As women and mothers, we have a great part to play in what is at the center of our attention in our homes. We can ask ourselves some probing questions. Do we only talk about the latest ballgame scores or the big sale going on at The Gap? Is it primarily about what we’re going to do this weekend…those things can consume us. Or do we also value what is going on in our community, our schools, in the news? You might push back and say these two words to me, “Information overload.” It is somewhat of a problem, isn’t it? Sometimes it’s just more comfortable to stay clear of world news. A friend of mine, used to watch the national or world news as a family regularly, or at least once a week, with a globe or a map close by and review what was going on in the world with her family.  A great resource book called, Operation World can really help. It’s the Cliff Notes to every country in the world AND gives you the Christian perspective.

 

So I challenge you to ask yourself, what kind of dinner conversations do we foster? If children have their values pretty well formed by age 7, and it’s true that “more is caught than is taught”, what is it that we can do to foster a bigger worldview, one that brings our thoughts to God’s intention for this world we live in?

 

A few years ago, when my three grown daughters (two of whom are now married, one getting married this summer) were all in the car with me for a road trip, I decided to ask them something that a friend who had high-schoolers asked me to ask them. She wanted to know why they were different than most kids their age and why their values were distinctly Christian. She wanted to know how they survived public high school. I wish I had had a recording of the next couple of hours, the kind of conversation a mom seldom hears. They began to recount their childhood.

 

They talked about things we had done as a family that had instilled some important values in their lives. Things that didn’t seem so important to me at the time, but now, I realized, had been. They talked about overhearing a lot of adult conversation about things to do with ministering to people. They recalled the African Wheaton College students who were a part of our lives and holidays and summer outings for many years. They talked about five-year-old Emily asking a six-foot Nigerian student, who carried her around on his shoulders and would go to pick her up from her children’s department  at our church, all kinds of questions, like if his tongue was black like the rest of him.

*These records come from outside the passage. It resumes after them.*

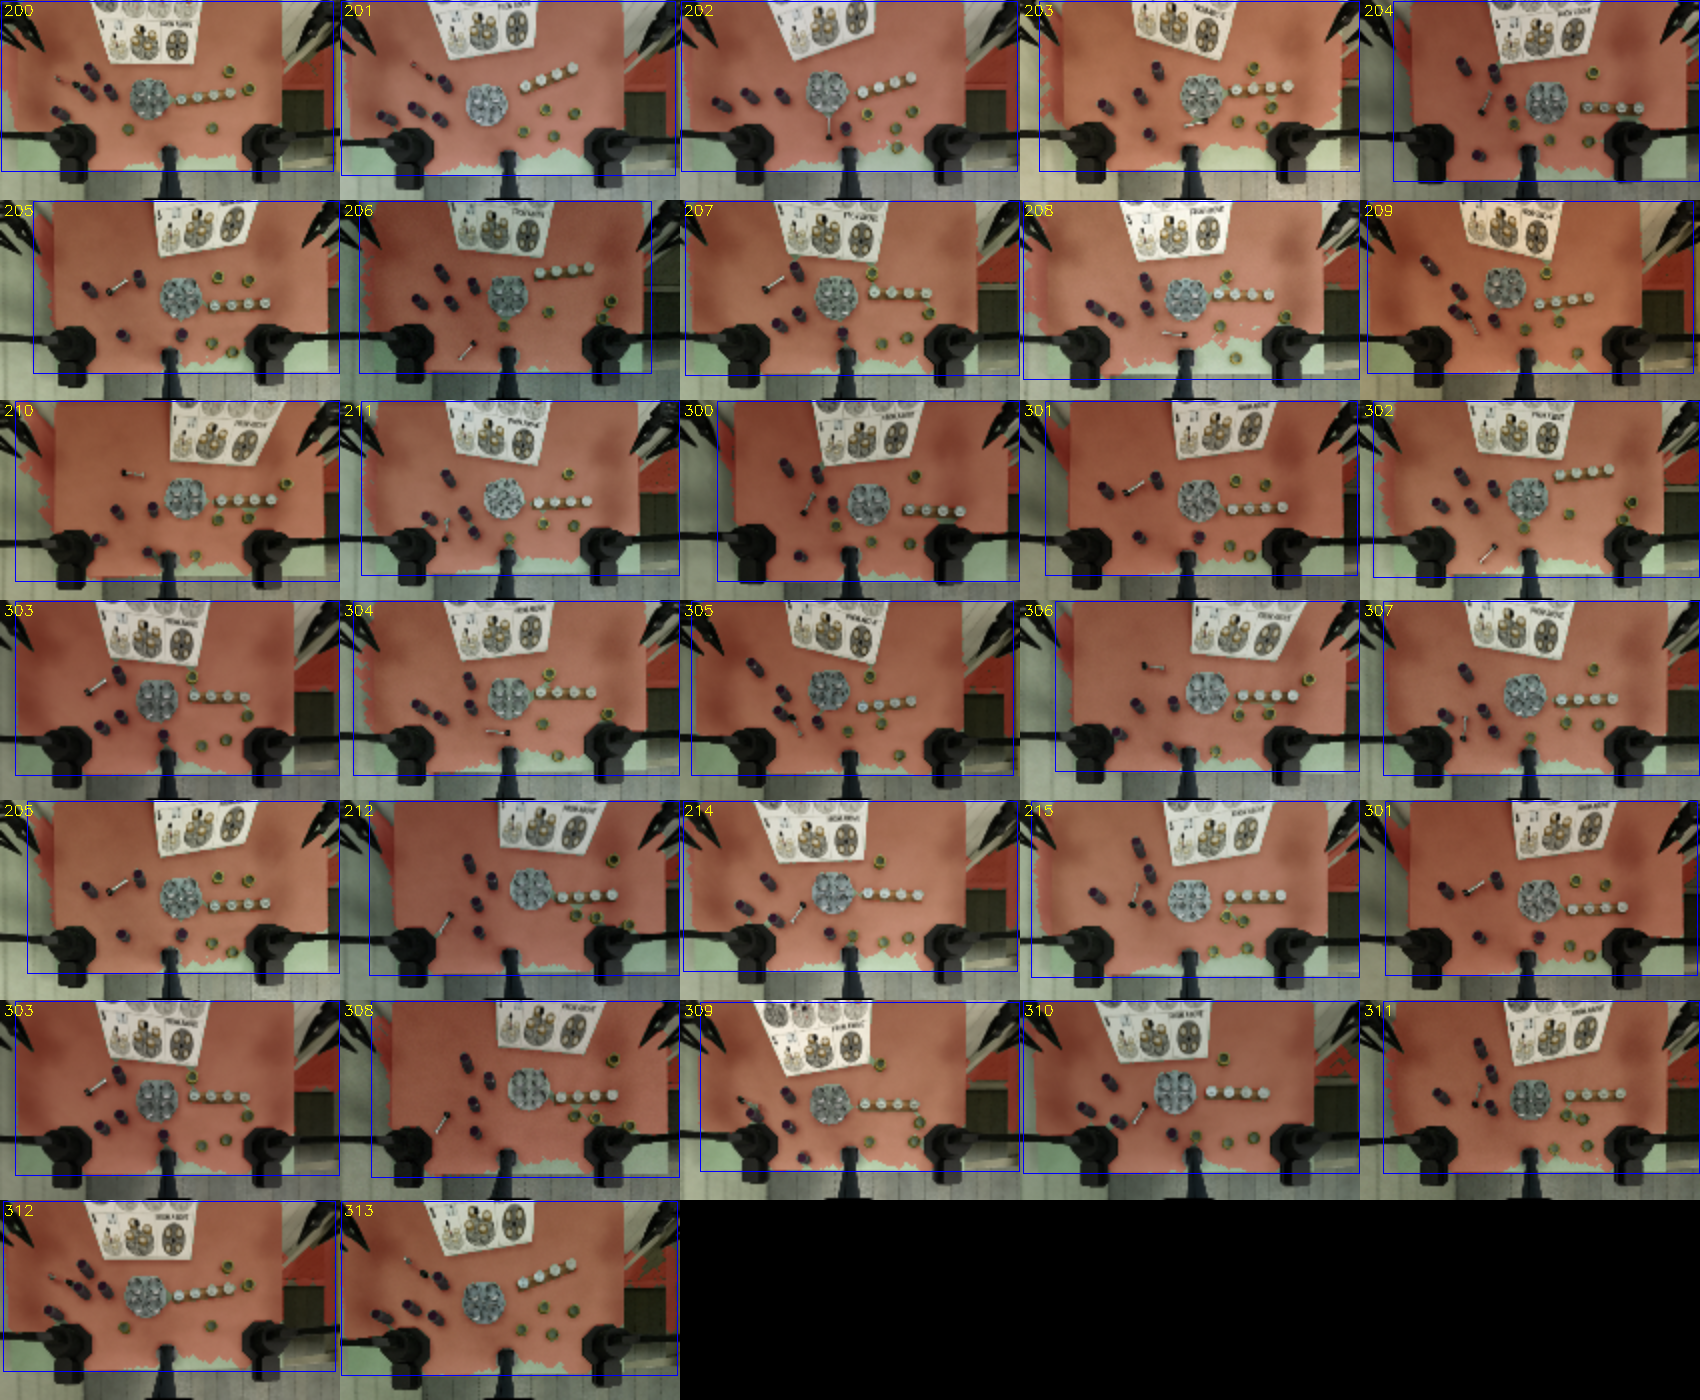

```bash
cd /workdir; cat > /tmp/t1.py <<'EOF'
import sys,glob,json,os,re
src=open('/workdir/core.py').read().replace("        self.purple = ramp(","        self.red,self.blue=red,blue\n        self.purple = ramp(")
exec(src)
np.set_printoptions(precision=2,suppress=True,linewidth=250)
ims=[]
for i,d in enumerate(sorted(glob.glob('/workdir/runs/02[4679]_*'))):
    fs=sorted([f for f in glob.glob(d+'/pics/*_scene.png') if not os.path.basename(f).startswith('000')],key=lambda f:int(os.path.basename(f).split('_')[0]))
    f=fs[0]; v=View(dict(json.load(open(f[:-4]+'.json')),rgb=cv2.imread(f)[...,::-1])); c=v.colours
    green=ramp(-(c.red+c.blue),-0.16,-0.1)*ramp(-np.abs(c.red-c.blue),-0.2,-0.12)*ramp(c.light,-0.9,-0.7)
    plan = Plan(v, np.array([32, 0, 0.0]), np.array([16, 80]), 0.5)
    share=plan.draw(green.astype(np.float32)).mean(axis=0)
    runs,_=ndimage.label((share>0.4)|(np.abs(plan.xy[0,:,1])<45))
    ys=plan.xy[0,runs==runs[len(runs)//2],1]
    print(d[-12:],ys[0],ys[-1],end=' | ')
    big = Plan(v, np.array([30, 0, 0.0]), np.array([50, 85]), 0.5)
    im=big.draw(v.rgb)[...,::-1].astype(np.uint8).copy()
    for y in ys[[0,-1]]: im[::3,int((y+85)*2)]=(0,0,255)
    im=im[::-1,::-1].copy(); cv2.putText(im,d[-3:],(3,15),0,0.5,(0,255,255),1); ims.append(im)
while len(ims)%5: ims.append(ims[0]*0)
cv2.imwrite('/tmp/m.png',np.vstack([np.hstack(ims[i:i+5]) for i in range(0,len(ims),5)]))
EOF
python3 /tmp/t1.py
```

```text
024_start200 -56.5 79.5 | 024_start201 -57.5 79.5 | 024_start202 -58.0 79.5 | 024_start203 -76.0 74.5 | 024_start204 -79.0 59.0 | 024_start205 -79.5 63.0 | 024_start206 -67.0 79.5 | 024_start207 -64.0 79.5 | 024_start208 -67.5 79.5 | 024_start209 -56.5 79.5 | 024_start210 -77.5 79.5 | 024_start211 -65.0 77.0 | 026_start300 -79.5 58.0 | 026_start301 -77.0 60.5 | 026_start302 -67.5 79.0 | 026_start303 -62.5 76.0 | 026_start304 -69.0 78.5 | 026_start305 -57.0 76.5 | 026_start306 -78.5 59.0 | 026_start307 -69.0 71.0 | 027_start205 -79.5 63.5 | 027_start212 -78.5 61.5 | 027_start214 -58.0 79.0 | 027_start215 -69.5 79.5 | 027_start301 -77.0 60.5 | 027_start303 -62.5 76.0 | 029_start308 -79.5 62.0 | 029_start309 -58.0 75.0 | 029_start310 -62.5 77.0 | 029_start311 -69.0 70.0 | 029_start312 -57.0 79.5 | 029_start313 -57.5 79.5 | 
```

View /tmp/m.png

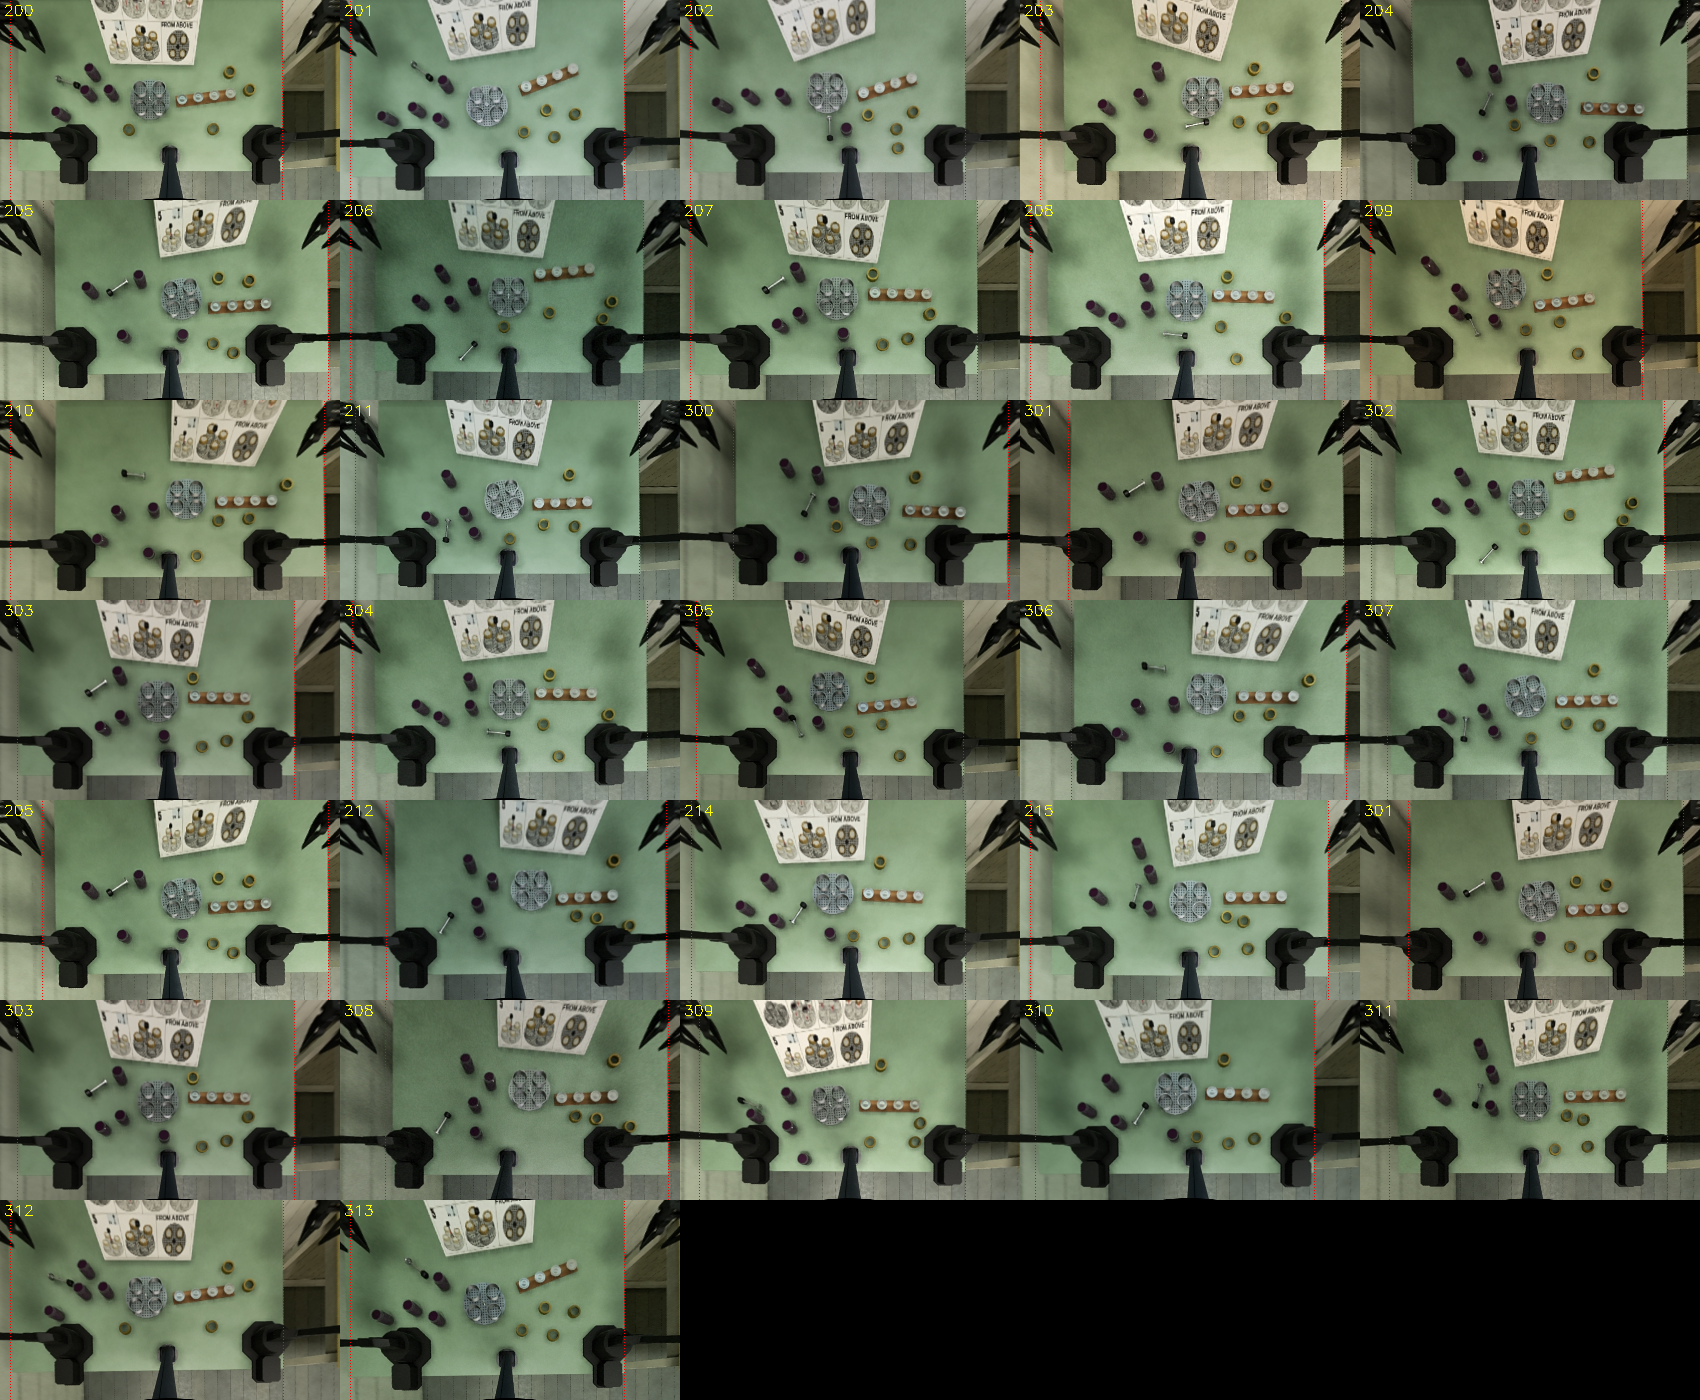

For her, the color of one’s skin was a curiousity at age five, but at age 12, we would hear about certain friends by name for months, before we would learn that a specific friend was African American or Indian. She was virtually “color blind” by then. The color of someone’s skin was something she did not mention, it was unimportant to her. She had no color prejudices that we ever noticed. The value of people being people was the value that was caught, and taught. Our children grew up where the color of one’s skin meant nothing in relationship to their value.

 

They mentioned that it was the small things like realizing that many people had far less than they had. The girls would go through their closets every six months and we would load up the bags and drive off to an apartment of a Laotian family who had three girls as I did…and walk up the stairs together to personally deliver those clothes. The kids played together. We talked about how they had come to Wheaton from a war-torn country as refugees. Those things all meant something. They became the things we talked about, prayed about. Those relationships shaped our kids’ lives because it was a value that infiltrated their lives.

 

As for understanding the bigger world, we were able to take our kids with us on a mission trip when they were pre-schoolers for three months, as well as a few years later as grade-schoolers for a whole school year. That was huge in forming their perspectives of the world. They would never be the same after spending a school year in Kenya . After the first trip, we came home with a project. The kids decided to save their money so that they could buy some chickens for our neighbors in Kenya , to be able to start an egg business. Years later when we went back, we visited our chicken coop and were told how well the egg business was going. There may be some missionary you meet who could suggest some similar project for your family or your neighbor children or grand-children. Maybe you could support a child through World Vision or Compassion.

 

There are the things we can do around our kitchen tables. Taking a globe or a map and learning about the world and where people you know, who are missionaries, live and work to tell people about Jesus. You can pray for a few missionaries regularly during your dinner prayer. You can use the missionary ring of pictures that is available to you here at church. Taking the time to expand our world, taking our minds out of the smallness of our own concerns and opening up a child’s mind to the rest of the world is a worthy effort. It is all about opening our own minds and hearts to God’s perspective on the rest of the world.

 

This whole vision is captured pretty well by 3 E’s.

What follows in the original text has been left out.